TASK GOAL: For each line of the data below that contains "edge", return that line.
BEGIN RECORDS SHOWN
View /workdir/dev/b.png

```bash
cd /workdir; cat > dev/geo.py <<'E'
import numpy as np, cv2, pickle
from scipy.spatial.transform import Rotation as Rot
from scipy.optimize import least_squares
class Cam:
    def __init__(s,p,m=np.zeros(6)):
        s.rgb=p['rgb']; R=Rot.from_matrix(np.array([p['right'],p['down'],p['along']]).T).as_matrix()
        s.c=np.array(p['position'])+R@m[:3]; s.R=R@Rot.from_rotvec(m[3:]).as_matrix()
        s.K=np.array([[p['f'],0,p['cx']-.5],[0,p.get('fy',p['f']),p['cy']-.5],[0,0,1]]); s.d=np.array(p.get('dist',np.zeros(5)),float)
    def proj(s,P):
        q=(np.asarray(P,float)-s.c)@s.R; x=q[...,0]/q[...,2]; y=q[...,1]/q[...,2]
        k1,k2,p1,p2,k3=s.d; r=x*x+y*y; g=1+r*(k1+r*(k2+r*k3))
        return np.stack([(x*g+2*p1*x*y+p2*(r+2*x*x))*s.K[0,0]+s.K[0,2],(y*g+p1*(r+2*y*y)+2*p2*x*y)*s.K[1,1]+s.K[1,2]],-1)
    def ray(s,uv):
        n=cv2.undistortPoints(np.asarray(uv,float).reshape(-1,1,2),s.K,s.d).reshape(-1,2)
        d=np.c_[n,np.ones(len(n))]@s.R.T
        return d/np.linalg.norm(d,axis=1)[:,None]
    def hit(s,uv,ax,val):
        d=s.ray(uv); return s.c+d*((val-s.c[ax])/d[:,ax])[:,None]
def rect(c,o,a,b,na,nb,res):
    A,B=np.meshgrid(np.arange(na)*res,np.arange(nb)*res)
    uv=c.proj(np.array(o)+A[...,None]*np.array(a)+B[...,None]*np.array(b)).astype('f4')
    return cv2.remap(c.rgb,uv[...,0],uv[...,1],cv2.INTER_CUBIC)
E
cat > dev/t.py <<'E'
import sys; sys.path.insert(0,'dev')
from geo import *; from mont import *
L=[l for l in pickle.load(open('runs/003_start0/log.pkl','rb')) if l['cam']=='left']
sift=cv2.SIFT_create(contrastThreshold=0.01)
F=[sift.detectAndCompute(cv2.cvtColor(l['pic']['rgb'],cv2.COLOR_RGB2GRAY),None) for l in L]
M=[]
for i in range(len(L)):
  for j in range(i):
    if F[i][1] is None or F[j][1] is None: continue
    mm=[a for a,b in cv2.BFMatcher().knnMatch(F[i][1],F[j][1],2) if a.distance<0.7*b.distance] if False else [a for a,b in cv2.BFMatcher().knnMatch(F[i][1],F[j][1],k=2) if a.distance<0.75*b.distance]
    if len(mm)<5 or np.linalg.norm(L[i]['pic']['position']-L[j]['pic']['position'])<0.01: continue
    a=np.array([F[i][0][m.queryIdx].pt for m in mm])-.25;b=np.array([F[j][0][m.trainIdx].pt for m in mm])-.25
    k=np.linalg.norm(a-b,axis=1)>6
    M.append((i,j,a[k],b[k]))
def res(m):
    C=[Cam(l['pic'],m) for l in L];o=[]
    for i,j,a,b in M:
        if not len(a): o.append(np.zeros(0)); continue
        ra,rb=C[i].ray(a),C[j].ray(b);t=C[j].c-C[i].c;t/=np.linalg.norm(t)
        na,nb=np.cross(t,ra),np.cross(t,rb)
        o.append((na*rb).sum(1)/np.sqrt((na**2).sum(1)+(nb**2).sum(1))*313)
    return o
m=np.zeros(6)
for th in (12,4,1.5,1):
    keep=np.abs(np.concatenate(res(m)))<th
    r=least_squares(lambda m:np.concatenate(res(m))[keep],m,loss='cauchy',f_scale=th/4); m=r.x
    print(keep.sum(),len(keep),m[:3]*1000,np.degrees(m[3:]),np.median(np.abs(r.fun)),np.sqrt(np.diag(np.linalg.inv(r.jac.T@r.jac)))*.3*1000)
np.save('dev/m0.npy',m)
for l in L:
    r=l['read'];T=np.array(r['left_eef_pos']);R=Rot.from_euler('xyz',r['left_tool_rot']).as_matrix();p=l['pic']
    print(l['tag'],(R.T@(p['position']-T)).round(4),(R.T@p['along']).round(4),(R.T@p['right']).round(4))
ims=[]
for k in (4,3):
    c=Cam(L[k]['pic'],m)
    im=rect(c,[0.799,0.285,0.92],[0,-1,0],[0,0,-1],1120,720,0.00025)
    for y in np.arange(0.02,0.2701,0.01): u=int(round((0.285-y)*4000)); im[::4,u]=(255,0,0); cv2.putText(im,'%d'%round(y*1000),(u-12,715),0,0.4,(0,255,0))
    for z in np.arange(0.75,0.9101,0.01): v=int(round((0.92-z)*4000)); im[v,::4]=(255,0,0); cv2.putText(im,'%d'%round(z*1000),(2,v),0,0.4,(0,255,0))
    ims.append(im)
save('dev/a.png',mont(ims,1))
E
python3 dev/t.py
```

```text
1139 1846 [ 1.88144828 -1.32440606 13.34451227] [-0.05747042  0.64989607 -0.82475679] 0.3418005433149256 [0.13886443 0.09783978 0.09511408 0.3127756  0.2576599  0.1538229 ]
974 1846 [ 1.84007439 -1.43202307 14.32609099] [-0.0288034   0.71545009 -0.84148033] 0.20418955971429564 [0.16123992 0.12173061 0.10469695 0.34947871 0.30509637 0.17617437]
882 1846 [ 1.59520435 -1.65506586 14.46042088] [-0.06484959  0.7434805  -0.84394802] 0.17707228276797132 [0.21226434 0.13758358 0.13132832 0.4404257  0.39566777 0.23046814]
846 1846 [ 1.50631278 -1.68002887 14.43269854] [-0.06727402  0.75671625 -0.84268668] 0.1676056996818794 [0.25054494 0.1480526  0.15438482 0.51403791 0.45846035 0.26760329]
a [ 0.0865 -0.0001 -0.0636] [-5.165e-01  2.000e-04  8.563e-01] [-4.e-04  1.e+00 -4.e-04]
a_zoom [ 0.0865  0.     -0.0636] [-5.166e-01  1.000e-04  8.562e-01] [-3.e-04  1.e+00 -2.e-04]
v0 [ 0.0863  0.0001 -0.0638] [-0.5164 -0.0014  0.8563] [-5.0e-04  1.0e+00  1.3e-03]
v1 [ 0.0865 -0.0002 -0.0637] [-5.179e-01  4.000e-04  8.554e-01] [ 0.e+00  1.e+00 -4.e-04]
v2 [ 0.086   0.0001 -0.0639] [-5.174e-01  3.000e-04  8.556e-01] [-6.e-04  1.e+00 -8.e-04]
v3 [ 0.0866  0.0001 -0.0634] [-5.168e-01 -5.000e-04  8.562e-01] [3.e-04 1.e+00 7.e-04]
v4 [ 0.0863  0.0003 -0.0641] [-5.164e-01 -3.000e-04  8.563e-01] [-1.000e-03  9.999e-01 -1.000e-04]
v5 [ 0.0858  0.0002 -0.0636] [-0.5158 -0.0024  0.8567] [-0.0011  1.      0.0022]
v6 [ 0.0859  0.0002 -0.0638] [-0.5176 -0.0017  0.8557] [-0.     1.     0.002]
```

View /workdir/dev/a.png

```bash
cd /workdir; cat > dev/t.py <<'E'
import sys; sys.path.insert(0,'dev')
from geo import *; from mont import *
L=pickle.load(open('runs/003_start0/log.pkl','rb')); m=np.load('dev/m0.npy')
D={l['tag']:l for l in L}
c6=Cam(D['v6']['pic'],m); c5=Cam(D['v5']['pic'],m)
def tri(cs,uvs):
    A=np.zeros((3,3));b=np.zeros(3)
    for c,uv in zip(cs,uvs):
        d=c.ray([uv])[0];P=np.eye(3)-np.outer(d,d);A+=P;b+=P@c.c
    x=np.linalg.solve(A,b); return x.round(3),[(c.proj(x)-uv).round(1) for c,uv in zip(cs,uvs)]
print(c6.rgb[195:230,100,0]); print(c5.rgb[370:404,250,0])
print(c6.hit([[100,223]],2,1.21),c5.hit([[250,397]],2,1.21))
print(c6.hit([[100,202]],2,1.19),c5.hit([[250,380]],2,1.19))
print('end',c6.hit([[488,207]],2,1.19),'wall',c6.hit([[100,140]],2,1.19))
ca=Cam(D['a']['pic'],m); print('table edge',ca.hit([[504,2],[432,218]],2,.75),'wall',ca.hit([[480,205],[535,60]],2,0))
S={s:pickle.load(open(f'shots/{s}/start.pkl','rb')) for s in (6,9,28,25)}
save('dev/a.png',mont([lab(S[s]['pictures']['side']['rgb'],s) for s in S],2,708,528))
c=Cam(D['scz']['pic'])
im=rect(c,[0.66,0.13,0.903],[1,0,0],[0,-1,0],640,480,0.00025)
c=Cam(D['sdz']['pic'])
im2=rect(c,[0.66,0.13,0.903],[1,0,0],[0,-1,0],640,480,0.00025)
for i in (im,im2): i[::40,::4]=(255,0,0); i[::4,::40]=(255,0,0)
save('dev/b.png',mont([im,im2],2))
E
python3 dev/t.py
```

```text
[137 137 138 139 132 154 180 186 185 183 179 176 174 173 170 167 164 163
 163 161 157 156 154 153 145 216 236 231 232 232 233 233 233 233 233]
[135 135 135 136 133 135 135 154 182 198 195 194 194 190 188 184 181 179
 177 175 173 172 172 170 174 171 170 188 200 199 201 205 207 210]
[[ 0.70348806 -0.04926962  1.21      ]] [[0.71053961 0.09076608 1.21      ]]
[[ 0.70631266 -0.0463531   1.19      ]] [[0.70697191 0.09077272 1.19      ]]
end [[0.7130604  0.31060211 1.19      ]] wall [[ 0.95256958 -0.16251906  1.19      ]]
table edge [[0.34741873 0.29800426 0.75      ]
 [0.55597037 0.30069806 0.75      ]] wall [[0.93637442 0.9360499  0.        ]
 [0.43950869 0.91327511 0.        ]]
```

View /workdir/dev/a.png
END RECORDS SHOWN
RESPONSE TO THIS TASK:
ca=Cam(D['a']['pic'],m); print('table edge',ca.hit([[504,2],[432,218]],2,.75),'wall',ca.hit([[480,205],[535,60]],2,0))
table edge [[0.34741873 0.29800426 0.75      ]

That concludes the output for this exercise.